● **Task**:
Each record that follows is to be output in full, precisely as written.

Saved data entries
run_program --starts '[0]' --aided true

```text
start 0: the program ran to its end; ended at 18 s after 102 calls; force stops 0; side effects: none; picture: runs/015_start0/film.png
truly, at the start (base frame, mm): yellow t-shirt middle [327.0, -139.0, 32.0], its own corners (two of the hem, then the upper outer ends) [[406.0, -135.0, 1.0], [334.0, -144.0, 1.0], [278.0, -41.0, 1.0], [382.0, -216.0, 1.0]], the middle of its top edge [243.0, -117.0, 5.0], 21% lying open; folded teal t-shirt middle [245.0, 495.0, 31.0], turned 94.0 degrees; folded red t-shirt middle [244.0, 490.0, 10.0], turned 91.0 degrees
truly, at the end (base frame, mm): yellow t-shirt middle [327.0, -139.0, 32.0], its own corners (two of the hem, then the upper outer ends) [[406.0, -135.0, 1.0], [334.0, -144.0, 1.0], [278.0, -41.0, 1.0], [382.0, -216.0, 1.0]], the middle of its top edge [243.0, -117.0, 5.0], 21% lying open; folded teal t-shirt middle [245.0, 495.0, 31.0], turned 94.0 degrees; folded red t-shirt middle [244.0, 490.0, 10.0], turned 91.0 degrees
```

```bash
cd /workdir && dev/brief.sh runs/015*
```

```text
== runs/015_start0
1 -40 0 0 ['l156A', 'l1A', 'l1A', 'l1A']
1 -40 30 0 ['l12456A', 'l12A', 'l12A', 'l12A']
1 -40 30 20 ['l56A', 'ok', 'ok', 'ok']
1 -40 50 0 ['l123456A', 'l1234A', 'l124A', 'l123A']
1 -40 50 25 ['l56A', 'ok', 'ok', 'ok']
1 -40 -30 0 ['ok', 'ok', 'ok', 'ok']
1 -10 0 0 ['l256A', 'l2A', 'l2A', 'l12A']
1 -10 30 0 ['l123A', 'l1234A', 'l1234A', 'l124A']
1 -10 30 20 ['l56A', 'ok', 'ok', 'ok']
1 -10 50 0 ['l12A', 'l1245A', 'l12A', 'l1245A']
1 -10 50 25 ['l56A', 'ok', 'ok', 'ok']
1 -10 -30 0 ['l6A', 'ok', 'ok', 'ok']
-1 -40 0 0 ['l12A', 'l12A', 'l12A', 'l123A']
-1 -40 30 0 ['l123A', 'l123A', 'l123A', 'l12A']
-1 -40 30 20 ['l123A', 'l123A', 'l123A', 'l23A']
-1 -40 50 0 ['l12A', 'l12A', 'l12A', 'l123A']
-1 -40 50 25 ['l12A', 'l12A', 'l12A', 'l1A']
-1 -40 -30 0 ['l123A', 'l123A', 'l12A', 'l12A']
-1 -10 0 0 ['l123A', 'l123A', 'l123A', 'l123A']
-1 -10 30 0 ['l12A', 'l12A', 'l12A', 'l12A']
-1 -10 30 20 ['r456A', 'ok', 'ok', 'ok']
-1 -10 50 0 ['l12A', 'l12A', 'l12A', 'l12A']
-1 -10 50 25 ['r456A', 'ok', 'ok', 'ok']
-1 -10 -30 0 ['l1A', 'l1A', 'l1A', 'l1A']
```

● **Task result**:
run_program --starts '[0]' --aided true

```text
start 0: the program ran to its end; ended at 18 s after 102 calls; force stops 0; side effects: none; picture: runs/015_start0/film.png
truly, at the start (base frame, mm): yellow t-shirt middle [327.0, -139.0, 32.0], its own corners (two of the hem, then the upper outer ends) [[406.0, -135.0, 1.0], [334.0, -144.0, 1.0], [278.0, -41.0, 1.0], [382.0, -216.0, 1.0]], the middle of its top edge [243.0, -117.0, 5.0], 21% lying open; folded teal t-shirt middle [245.0, 495.0, 31.0], turned 94.0 degrees; folded red t-shirt middle [244.0, 490.0, 10.0], turned 91.0 degrees
truly, at the end (base frame, mm): yellow t-shirt middle [327.0, -139.0, 32.0], its own corners (two of the hem, then the upper outer ends) [[406.0, -135.0, 1.0], [334.0, -144.0, 1.0], [278.0, -41.0, 1.0], [382.0, -216.0, 1.0]], the middle of its top edge [243.0, -117.0, 5.0], 21% lying open; folded teal t-shirt middle [245.0, 495.0, 31.0], turned 94.0 degrees; folded red t-shirt middle [244.0, 490.0, 10.0], turned 91.0 degrees
```

```bash
cd /workdir && dev/brief.sh runs/015*
```

```text
== runs/015_start0
1 -40 0 0 ['l156A', 'l1A', 'l1A', 'l1A']
1 -40 30 0 ['l12456A', 'l12A', 'l12A', 'l12A']
1 -40 30 20 ['l56A', 'ok', 'ok', 'ok']
1 -40 50 0 ['l123456A', 'l1234A', 'l124A', 'l123A']
1 -40 50 25 ['l56A', 'ok', 'ok', 'ok']
1 -40 -30 0 ['ok', 'ok', 'ok', 'ok']
1 -10 0 0 ['l256A', 'l2A', 'l2A', 'l12A']
1 -10 30 0 ['l123A', 'l1234A', 'l1234A', 'l124A']
1 -10 30 20 ['l56A', 'ok', 'ok', 'ok']
1 -10 50 0 ['l12A', 'l1245A', 'l12A', 'l1245A']
1 -10 50 25 ['l56A', 'ok', 'ok', 'ok']
1 -10 -30 0 ['l6A', 'ok', 'ok', 'ok']
-1 -40 0 0 ['l12A', 'l12A', 'l12A', 'l123A']
-1 -40 30 0 ['l123A', 'l123A', 'l123A', 'l12A']
-1 -40 30 20 ['l123A', 'l123A', 'l123A', 'l23A']
-1 -40 50 0 ['l12A', 'l12A', 'l12A', 'l123A']
-1 -40 50 25 ['l12A', 'l12A', 'l12A', 'l1A']
-1 -40 -30 0 ['l123A', 'l123A', 'l12A', 'l12A']
-1 -10 0 0 ['l123A', 'l123A', 'l123A', 'l123A']
-1 -10 30 0 ['l12A', 'l12A', 'l12A', 'l12A']
-1 -10 30 20 ['r456A', 'ok', 'ok', 'ok']
-1 -10 50 0 ['l12A', 'l12A', 'l12A', 'l12A']
-1 -10 50 25 ['r456A', 'ok', 'ok', 'ok']
-1 -10 -30 0 ['l1A', 'l1A', 'l1A', 'l1A']
```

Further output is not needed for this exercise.